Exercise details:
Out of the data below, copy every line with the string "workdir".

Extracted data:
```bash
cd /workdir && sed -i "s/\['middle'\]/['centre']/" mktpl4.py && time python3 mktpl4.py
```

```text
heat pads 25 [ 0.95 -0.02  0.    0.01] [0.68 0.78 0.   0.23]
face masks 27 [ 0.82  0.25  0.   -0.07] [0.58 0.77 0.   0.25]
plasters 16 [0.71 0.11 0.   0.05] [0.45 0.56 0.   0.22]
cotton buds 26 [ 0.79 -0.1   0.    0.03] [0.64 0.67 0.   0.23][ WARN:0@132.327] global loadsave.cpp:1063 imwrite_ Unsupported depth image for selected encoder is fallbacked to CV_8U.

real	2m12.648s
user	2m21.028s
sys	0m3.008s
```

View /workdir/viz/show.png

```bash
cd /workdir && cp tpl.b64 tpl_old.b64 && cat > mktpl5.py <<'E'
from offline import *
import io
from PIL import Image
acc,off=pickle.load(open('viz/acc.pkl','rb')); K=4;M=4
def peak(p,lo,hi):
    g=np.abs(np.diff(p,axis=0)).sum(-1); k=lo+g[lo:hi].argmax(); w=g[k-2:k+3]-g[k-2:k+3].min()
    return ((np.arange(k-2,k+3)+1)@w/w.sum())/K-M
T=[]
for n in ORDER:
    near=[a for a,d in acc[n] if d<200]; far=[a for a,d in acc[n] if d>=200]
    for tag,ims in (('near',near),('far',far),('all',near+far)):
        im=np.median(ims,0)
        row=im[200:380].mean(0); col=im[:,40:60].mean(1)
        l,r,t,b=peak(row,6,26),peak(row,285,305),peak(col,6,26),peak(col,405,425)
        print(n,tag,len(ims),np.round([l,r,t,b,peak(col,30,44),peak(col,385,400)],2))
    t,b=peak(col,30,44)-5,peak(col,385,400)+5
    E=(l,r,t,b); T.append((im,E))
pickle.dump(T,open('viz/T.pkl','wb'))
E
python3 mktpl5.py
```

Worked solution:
cd /workdir && sed -i "s/\['middle'\]/['centre']/" mktpl4.py && time python3 mktpl4.py
View /workdir/viz/show.png
cd /workdir && cp tpl.b64 tpl_old.b64 && cat > mktpl5.py <<'E'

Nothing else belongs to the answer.